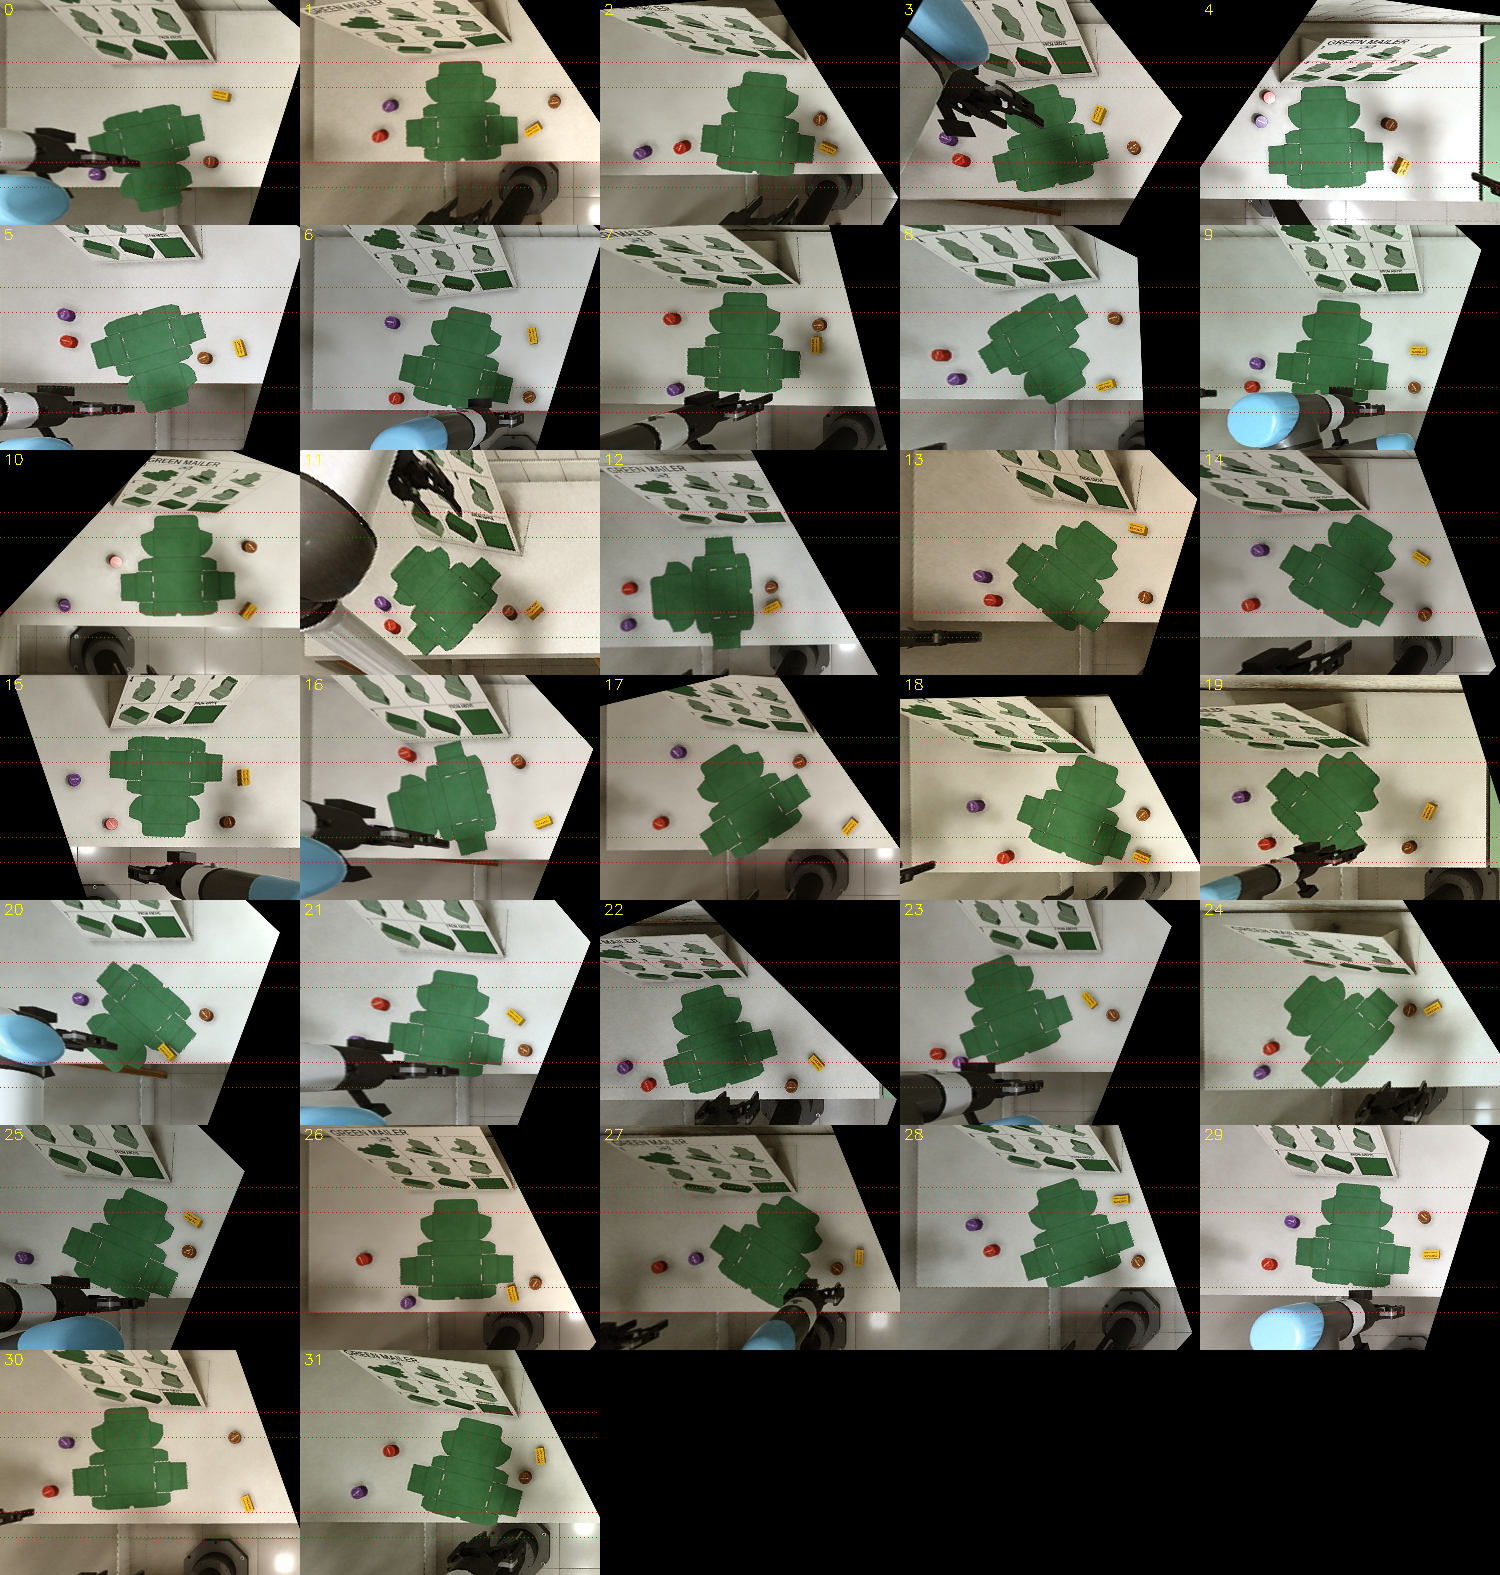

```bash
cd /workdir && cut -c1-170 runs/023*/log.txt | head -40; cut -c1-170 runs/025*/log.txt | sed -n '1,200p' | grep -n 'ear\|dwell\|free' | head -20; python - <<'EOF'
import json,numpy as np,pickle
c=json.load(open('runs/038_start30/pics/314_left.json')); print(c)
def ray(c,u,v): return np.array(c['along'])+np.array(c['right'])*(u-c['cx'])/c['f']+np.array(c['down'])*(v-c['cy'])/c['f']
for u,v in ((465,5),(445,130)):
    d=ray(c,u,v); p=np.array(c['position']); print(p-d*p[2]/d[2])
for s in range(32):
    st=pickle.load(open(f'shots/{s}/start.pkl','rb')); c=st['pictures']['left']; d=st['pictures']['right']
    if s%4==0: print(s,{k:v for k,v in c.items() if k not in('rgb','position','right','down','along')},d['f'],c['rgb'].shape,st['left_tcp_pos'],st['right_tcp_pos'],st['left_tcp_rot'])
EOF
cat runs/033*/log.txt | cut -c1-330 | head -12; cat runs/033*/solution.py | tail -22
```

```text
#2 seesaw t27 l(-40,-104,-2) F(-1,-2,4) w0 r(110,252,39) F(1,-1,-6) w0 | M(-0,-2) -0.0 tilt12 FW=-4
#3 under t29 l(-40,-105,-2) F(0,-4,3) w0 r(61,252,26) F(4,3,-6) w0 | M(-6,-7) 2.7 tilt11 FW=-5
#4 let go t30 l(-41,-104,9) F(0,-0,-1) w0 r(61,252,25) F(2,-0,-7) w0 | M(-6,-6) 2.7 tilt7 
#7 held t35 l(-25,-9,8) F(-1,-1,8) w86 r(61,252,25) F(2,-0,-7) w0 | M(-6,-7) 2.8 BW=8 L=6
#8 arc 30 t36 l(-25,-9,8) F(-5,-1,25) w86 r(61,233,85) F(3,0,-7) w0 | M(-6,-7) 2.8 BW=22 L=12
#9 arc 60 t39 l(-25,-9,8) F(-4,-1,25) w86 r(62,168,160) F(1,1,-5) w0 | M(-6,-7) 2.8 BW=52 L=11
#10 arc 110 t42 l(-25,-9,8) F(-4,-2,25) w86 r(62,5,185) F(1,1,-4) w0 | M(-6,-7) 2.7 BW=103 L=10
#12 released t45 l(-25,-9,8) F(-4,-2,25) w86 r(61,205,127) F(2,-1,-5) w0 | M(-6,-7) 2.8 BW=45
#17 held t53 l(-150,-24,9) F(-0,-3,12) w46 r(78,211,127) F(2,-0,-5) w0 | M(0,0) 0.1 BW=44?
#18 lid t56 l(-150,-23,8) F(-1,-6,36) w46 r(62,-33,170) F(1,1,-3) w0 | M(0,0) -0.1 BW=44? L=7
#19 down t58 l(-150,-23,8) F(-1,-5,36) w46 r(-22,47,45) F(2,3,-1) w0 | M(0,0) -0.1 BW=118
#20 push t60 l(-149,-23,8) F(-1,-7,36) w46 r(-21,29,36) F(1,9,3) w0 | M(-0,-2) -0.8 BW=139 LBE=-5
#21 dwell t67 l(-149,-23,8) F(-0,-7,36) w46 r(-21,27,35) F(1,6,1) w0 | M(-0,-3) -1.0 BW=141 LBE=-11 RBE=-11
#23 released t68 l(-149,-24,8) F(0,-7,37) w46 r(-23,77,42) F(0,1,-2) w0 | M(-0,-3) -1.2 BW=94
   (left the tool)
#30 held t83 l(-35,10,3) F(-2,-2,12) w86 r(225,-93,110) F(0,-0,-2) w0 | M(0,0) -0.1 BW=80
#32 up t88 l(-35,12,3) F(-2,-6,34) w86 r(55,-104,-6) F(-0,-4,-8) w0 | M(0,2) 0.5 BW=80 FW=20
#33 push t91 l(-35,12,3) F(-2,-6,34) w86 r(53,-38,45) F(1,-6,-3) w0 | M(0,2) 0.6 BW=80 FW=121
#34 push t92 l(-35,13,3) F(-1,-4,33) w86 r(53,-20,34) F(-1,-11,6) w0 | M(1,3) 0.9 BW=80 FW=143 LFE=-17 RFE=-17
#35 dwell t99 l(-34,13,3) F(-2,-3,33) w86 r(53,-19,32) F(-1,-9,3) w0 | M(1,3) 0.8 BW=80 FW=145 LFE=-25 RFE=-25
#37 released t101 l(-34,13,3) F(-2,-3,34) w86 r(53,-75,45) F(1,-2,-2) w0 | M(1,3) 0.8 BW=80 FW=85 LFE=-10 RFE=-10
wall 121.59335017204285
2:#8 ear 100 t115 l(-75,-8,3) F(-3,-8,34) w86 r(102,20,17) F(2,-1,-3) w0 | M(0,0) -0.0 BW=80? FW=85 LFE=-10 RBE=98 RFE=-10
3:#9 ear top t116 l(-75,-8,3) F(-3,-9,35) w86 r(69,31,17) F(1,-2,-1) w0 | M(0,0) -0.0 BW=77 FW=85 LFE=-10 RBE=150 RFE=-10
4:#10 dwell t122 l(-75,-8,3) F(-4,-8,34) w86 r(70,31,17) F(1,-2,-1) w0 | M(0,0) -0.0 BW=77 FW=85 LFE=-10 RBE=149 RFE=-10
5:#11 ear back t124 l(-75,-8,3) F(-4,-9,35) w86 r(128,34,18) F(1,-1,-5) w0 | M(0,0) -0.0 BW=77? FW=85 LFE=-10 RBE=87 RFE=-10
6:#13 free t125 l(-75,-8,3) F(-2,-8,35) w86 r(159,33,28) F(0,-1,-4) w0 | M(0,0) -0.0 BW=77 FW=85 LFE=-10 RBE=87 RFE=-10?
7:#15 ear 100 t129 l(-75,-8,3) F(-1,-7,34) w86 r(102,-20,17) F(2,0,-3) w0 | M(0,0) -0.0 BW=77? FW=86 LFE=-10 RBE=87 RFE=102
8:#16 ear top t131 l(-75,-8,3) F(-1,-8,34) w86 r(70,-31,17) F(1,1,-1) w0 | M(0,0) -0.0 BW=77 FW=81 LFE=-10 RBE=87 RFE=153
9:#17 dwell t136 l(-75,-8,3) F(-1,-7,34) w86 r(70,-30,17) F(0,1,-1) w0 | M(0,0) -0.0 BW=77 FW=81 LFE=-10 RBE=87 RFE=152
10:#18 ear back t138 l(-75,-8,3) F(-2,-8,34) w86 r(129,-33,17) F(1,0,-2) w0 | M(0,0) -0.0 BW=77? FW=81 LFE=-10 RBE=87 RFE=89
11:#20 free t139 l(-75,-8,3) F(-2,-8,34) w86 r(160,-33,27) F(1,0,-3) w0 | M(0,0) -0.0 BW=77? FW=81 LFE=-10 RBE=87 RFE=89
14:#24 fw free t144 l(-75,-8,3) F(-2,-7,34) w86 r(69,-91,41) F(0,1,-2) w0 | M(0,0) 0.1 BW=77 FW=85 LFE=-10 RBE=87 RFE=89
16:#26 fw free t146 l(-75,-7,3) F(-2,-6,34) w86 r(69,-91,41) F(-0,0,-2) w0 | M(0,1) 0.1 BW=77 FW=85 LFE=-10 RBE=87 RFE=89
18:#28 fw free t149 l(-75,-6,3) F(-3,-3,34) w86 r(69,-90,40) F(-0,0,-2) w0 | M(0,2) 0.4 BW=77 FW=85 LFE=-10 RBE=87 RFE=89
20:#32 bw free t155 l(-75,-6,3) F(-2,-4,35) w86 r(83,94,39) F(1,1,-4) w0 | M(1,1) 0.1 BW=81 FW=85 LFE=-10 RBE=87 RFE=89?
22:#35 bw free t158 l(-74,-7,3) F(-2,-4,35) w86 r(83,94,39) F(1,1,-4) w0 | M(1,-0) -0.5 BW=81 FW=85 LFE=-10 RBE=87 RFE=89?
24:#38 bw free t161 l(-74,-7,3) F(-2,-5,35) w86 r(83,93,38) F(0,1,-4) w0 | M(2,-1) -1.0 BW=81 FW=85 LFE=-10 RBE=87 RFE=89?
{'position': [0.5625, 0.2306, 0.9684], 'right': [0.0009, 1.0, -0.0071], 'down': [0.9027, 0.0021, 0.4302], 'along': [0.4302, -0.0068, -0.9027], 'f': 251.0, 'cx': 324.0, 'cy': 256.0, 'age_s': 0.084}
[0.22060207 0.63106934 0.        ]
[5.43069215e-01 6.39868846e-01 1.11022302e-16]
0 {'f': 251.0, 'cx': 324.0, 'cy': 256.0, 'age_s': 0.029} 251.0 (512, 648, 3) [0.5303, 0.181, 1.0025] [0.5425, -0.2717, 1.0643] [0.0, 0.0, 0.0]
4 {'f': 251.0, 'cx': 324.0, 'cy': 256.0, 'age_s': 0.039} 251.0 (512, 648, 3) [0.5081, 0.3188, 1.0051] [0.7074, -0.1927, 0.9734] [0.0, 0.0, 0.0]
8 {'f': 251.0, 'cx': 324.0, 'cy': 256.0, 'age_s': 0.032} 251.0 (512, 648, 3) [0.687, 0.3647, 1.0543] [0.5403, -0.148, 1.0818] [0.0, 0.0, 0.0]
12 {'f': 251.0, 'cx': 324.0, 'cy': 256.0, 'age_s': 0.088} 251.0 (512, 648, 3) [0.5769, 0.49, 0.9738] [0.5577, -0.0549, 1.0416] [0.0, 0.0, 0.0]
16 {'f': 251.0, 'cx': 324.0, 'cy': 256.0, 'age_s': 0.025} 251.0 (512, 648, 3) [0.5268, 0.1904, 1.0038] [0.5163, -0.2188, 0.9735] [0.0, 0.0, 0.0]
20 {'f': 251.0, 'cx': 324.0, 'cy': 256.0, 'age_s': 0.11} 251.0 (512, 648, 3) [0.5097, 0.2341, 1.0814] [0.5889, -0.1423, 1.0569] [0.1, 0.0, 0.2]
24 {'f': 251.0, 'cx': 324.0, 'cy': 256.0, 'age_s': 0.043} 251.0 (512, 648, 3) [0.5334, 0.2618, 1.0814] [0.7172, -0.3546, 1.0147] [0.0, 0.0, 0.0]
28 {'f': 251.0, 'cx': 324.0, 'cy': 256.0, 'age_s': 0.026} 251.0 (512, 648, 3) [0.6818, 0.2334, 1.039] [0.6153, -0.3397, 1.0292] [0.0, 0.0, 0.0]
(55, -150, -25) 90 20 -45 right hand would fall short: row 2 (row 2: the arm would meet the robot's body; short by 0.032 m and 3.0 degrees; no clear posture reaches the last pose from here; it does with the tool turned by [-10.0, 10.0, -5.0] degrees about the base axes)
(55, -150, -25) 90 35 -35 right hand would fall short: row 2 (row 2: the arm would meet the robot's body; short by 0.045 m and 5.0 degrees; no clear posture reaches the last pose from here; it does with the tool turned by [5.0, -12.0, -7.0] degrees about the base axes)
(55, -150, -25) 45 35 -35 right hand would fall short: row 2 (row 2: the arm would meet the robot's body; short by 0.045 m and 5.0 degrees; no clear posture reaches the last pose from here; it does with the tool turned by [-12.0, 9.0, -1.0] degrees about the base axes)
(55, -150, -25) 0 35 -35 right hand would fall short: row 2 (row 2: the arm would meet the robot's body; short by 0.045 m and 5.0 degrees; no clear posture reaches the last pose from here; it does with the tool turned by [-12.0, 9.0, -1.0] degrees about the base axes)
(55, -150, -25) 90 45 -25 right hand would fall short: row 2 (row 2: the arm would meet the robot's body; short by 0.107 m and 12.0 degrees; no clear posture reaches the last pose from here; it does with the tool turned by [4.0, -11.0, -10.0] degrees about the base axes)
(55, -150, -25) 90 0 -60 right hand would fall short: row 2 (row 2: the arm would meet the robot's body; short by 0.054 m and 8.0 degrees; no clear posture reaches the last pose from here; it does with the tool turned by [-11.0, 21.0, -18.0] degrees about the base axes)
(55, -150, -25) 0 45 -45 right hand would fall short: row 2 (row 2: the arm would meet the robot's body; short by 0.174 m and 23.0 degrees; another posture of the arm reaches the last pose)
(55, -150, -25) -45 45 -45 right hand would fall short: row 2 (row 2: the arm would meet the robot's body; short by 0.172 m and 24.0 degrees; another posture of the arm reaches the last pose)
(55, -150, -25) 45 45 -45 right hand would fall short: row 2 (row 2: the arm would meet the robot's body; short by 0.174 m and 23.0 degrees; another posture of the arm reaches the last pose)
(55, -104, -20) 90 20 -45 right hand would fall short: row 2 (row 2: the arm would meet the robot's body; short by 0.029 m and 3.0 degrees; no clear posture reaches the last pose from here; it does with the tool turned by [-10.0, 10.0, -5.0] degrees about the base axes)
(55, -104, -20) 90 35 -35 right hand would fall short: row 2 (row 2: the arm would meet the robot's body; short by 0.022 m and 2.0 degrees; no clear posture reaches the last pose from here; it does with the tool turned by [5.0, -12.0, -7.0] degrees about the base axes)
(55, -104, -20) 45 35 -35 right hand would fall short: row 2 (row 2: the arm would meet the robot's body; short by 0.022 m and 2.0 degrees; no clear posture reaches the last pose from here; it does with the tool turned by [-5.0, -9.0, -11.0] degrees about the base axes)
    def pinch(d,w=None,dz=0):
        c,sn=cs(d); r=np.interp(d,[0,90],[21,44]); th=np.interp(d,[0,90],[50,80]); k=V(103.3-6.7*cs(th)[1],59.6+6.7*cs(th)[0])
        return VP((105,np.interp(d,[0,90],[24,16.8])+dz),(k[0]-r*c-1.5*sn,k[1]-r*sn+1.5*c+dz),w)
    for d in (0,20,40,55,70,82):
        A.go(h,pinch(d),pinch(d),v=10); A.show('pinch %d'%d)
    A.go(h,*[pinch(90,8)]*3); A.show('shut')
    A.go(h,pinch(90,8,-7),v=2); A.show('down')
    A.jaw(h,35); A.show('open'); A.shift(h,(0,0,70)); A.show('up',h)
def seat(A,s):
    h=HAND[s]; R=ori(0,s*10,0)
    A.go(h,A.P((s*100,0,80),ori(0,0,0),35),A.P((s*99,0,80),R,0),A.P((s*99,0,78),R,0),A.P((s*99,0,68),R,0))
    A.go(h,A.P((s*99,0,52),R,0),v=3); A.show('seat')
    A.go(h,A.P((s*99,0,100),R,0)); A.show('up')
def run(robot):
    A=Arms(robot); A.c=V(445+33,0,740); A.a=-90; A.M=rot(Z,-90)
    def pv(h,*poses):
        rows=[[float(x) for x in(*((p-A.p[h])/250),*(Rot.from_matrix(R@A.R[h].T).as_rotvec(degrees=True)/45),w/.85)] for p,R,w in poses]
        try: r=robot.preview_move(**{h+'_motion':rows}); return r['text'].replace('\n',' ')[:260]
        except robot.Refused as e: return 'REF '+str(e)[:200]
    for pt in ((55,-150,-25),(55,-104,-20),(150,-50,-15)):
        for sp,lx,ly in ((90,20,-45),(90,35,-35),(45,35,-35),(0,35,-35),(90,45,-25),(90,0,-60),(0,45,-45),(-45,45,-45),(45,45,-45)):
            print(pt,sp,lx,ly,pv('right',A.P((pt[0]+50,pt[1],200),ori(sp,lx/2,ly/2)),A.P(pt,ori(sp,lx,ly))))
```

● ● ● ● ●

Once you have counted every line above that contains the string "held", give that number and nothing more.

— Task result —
3